The bottle understood every word that was now said; this was the language it had heard at the furnace, and at the wine merchant’s, and in the forest, and in the ship, the only good old language it understood: it had come back home, and the language was as a salutation of welcome to it. For very joy it felt ready to jump out of people’s hands; hardly did it notice that its cork had been drawn, and that it had been emptied and carried into the cellar, to be placed there and forgotten. There’s no place like home, even if it’s in a cellar! It never occurred to the bottle to think how long it would lie there, for it felt comfortable, and accordingly lay there for years. At last people came down into the cellar to carry off all the bottles, and ours among the rest.

Out in the garden there was a great festival. Flaming lamps hung like garlands, and paper lanterns shone transparent, like great tulips. The evening was lovely, the weather still and clear, the stars twinkled; it was the time of the new moon, but in reality the whole moon could be seen as a bluish grey disc with a golden rim round half its surface, which was a very beautiful sight for those who had good eyes.

The illumination extended even to the most retired of the garden walks; at least so much of it, that one could find one’s way there. Among the leaves of the hedges stood bottles, with a light in each; and among them was also the bottle we know, and which was destined one day to finish its career as a bottle-neck, a bird’s drinking-glass. Everything here appeared lovely to our bottle, for it was once more in the greenwood, amid joy and feasting, and heard song and music, and the noise and murmur of a crowd, especially in that part of the garden where the lamps blazed and the paper lanterns displayed their many colours. Thus it stood, in a distant walk certainly, but that made it the more important; for it bore its light, and was at once ornamental and useful, and that is as it should be: in such an hour one forgets twenty years spent in a loft, and it is right one should do so.

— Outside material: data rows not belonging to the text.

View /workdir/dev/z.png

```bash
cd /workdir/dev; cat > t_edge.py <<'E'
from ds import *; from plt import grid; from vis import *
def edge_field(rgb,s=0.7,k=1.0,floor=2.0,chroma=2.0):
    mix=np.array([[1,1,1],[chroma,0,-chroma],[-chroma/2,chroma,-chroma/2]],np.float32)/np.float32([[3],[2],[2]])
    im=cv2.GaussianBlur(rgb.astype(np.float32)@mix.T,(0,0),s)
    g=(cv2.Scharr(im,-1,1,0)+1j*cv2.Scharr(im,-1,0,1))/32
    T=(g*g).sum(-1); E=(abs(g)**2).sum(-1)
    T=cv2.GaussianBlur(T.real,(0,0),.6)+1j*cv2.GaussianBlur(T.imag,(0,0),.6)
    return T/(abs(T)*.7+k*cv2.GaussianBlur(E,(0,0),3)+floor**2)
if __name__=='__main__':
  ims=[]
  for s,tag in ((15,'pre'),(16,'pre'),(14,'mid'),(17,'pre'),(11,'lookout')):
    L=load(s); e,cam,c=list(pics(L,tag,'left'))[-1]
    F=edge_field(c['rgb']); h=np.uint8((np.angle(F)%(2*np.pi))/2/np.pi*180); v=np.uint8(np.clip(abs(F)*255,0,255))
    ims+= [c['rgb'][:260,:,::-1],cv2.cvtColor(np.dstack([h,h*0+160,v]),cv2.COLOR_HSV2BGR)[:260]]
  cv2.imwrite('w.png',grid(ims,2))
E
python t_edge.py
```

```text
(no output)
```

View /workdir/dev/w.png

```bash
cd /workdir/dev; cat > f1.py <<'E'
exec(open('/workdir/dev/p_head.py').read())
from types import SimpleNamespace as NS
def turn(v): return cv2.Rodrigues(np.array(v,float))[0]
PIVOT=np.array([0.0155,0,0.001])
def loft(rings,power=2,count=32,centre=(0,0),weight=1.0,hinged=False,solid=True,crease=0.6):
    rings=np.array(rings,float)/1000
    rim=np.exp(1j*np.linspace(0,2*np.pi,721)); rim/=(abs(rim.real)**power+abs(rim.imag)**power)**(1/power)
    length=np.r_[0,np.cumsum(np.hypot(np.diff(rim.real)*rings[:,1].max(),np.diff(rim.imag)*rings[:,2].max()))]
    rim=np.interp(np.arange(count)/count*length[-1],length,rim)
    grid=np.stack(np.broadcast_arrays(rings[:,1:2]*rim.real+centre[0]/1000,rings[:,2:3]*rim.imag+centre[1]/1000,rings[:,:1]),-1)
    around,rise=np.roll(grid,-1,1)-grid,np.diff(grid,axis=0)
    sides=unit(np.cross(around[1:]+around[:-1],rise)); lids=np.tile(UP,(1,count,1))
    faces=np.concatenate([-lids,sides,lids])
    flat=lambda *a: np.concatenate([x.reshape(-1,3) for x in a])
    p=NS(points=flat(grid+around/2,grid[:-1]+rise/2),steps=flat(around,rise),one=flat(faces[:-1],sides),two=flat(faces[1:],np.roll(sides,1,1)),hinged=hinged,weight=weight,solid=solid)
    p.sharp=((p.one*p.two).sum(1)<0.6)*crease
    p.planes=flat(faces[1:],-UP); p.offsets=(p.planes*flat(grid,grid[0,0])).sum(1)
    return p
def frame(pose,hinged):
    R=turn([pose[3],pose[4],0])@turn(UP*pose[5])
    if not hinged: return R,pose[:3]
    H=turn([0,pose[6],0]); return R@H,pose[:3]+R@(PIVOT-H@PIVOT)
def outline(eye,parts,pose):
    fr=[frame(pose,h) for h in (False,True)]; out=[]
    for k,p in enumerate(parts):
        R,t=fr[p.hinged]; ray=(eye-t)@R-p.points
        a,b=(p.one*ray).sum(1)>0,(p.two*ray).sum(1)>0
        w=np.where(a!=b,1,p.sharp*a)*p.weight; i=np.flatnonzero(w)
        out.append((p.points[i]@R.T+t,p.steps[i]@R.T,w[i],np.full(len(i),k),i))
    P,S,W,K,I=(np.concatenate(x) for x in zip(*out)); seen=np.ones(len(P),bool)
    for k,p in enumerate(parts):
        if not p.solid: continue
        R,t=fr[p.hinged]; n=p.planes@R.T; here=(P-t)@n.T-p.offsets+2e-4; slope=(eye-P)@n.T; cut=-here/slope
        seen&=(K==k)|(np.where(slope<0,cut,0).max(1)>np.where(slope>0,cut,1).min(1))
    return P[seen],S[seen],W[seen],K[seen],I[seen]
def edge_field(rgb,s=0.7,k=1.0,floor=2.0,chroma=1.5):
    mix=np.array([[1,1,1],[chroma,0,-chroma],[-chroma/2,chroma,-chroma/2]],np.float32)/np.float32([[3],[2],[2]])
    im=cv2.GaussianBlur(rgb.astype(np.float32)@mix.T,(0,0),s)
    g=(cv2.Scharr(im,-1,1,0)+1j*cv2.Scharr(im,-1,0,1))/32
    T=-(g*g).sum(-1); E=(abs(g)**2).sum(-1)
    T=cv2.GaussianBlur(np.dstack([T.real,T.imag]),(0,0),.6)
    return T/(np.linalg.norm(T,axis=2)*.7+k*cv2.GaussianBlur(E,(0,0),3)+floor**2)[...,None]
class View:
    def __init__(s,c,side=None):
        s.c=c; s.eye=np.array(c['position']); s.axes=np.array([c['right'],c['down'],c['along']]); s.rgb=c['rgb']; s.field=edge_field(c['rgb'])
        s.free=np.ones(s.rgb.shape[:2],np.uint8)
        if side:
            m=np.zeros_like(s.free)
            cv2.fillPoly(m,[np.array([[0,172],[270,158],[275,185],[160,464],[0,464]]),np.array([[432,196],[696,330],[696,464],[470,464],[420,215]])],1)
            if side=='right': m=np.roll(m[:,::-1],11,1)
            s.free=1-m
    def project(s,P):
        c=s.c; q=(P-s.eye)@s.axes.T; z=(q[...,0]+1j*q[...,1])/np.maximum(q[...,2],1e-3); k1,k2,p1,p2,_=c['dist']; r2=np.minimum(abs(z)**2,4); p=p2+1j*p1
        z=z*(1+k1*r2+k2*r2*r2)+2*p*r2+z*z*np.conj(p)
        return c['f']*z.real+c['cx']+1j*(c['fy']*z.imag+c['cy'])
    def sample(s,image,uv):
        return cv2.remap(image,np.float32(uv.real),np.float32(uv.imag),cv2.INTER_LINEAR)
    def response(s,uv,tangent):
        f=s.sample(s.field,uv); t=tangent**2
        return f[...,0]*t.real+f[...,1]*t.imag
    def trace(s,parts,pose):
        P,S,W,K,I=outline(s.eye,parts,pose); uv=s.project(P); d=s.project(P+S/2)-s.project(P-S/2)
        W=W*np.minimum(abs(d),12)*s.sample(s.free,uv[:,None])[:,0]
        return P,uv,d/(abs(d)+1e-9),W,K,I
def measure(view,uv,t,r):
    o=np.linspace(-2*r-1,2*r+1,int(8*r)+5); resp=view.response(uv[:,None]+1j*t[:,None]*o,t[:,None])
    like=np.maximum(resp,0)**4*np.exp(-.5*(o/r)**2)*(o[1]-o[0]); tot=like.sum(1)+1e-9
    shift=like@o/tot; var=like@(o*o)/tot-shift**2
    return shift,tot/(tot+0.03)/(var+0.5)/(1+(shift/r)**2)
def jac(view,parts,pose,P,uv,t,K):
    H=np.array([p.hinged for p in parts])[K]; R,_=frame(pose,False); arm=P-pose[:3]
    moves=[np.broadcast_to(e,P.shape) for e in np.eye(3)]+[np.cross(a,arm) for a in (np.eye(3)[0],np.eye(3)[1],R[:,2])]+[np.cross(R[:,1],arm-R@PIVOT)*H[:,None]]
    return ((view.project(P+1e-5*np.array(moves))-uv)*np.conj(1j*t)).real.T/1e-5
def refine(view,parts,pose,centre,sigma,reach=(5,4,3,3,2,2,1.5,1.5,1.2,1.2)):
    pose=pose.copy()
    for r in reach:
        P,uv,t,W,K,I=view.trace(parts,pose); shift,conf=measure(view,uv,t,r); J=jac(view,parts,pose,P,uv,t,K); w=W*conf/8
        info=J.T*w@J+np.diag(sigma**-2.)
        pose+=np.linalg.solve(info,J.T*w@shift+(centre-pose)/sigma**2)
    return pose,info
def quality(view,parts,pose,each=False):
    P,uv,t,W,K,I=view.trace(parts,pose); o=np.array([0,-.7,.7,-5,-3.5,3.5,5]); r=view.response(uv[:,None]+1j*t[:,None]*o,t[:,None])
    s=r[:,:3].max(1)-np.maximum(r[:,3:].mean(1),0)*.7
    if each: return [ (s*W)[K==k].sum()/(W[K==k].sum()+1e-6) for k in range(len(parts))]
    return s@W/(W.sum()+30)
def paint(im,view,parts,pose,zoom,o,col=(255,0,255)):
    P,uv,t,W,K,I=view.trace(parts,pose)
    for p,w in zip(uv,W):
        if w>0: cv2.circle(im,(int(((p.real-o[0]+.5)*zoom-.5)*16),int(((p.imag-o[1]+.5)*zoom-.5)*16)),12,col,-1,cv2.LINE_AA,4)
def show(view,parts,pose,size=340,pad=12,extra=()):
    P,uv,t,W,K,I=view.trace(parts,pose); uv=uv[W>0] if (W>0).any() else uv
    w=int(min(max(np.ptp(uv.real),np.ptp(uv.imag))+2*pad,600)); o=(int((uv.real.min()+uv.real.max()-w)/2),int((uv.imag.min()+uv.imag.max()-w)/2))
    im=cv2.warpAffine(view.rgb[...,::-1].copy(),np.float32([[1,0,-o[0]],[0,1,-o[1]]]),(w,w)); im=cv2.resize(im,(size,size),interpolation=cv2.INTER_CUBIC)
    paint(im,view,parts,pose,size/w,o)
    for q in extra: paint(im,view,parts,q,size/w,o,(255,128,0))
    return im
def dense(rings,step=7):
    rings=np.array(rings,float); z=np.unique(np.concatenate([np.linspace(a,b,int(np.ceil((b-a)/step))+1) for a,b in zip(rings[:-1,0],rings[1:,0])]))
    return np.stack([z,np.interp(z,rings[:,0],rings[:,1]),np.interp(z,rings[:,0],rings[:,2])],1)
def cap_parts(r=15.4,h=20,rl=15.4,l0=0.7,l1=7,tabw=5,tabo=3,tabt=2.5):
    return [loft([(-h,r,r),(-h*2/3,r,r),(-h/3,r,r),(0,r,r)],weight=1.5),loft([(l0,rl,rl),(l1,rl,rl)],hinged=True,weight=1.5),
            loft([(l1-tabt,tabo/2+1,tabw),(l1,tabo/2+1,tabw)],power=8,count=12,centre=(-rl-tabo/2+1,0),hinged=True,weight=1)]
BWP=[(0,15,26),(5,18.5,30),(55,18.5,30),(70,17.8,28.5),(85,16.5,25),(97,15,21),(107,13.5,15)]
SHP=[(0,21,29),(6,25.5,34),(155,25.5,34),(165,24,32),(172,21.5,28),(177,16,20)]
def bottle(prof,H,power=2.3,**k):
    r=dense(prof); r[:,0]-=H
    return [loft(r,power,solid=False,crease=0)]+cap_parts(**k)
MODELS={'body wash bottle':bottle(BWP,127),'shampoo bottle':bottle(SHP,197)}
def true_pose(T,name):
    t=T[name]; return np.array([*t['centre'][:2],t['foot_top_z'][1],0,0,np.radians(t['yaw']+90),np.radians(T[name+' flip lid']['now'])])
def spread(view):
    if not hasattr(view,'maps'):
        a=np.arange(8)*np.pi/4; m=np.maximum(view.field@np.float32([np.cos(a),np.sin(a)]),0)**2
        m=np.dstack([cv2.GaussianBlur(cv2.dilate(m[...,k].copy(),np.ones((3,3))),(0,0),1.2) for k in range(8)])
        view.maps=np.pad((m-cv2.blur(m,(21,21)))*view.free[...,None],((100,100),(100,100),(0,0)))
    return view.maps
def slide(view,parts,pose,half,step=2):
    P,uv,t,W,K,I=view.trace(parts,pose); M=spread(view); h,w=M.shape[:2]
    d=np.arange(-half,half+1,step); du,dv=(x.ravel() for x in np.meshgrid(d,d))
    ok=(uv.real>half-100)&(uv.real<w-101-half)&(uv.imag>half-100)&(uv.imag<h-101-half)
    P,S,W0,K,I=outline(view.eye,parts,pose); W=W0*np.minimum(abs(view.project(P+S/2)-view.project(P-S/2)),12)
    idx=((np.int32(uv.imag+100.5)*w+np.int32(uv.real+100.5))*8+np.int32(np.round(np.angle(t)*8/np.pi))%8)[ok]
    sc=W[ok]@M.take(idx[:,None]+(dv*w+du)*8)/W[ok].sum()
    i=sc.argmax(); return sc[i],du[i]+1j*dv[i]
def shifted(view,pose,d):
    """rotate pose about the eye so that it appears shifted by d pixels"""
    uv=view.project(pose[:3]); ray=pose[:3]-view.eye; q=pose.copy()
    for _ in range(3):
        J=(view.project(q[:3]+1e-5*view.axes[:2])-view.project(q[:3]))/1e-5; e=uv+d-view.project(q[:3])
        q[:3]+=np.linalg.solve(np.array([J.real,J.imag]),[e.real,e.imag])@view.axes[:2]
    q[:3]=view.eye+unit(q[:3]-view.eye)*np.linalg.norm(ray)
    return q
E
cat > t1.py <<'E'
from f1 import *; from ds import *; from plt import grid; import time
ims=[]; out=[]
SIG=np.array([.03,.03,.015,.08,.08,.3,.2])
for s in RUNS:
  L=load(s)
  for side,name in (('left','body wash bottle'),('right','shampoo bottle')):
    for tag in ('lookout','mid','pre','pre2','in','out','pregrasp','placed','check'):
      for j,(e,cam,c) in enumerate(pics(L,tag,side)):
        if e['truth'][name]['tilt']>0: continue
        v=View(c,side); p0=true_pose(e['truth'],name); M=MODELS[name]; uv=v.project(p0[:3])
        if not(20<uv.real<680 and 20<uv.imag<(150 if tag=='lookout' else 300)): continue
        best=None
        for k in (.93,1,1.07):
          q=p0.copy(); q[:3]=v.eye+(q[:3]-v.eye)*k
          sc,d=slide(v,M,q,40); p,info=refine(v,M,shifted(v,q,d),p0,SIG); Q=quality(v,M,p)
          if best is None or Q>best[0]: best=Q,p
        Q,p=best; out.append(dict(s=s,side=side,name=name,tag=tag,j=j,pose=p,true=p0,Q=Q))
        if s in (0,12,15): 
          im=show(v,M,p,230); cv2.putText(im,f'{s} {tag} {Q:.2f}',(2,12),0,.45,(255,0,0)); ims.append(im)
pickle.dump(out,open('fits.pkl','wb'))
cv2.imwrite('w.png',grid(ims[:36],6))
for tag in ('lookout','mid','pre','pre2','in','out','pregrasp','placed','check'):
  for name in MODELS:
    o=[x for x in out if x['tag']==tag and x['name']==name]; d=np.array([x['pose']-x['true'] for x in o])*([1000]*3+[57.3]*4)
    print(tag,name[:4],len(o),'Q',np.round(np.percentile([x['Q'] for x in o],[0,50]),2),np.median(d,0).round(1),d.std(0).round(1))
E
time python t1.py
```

There passed close to it a pair, like the pair who had walked together long ago in the wood, the sailor and the tanner’s daughter; the bottle seemed to experience all that over again. In the garden were walking not only the guests, but other people who were allowed to view all the splendour; and among these latter came an old maid who seemed to stand alone in the world. She was just thinking, like the bottle, of the greenwood, and of a young betrothed pair–of a pair which concerned her very nearly, a pair in which she had an interest, and of which she had been a part, in that happiest hour of her life–the hour one never forgets, if one should become ever so old a maid. But she did not know our bottle, nor did the bottle recognize the old maid: it is thus we pass each other in the world, meeting again and again, as these two met, now that they were together again in the same town.